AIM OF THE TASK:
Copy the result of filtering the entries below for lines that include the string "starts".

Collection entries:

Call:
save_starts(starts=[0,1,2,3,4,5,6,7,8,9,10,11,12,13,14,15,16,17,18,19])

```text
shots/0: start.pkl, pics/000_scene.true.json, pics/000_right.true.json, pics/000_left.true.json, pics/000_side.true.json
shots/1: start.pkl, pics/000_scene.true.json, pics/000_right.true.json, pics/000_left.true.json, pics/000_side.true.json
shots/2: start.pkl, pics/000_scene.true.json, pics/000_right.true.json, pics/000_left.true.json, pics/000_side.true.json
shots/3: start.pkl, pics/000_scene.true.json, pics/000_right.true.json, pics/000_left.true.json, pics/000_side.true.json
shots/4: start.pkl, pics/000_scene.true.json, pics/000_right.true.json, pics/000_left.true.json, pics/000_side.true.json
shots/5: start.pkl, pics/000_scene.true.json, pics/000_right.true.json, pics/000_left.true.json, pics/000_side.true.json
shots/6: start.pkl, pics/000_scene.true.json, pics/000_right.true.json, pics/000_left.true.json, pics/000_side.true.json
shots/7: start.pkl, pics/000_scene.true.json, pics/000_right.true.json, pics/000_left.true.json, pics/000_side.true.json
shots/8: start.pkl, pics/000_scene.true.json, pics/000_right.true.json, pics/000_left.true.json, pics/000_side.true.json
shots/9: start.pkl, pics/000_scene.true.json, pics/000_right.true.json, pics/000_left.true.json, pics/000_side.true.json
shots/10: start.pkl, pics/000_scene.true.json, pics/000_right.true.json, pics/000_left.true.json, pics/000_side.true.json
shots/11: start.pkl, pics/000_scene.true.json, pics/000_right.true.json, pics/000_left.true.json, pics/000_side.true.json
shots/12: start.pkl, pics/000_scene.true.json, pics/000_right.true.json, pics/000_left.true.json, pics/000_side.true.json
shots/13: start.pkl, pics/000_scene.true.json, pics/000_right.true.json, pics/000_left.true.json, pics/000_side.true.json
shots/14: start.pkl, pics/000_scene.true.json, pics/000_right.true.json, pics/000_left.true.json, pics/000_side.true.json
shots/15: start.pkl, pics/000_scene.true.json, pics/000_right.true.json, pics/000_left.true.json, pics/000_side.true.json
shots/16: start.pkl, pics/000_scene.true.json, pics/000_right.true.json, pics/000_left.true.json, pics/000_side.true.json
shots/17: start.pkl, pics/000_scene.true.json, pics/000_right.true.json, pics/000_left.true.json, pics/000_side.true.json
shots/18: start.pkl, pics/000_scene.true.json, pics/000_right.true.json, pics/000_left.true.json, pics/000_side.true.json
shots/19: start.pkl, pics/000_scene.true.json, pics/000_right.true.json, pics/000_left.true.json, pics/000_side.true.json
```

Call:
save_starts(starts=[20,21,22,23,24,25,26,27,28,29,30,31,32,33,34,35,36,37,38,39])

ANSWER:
save_starts(starts=[0,1,2,3,4,5,6,7,8,9,10,11,12,13,14,15,16,17,18,19])
save_starts(starts=[20,21,22,23,24,25,26,27,28,29,30,31,32,33,34,35,36,37,38,39])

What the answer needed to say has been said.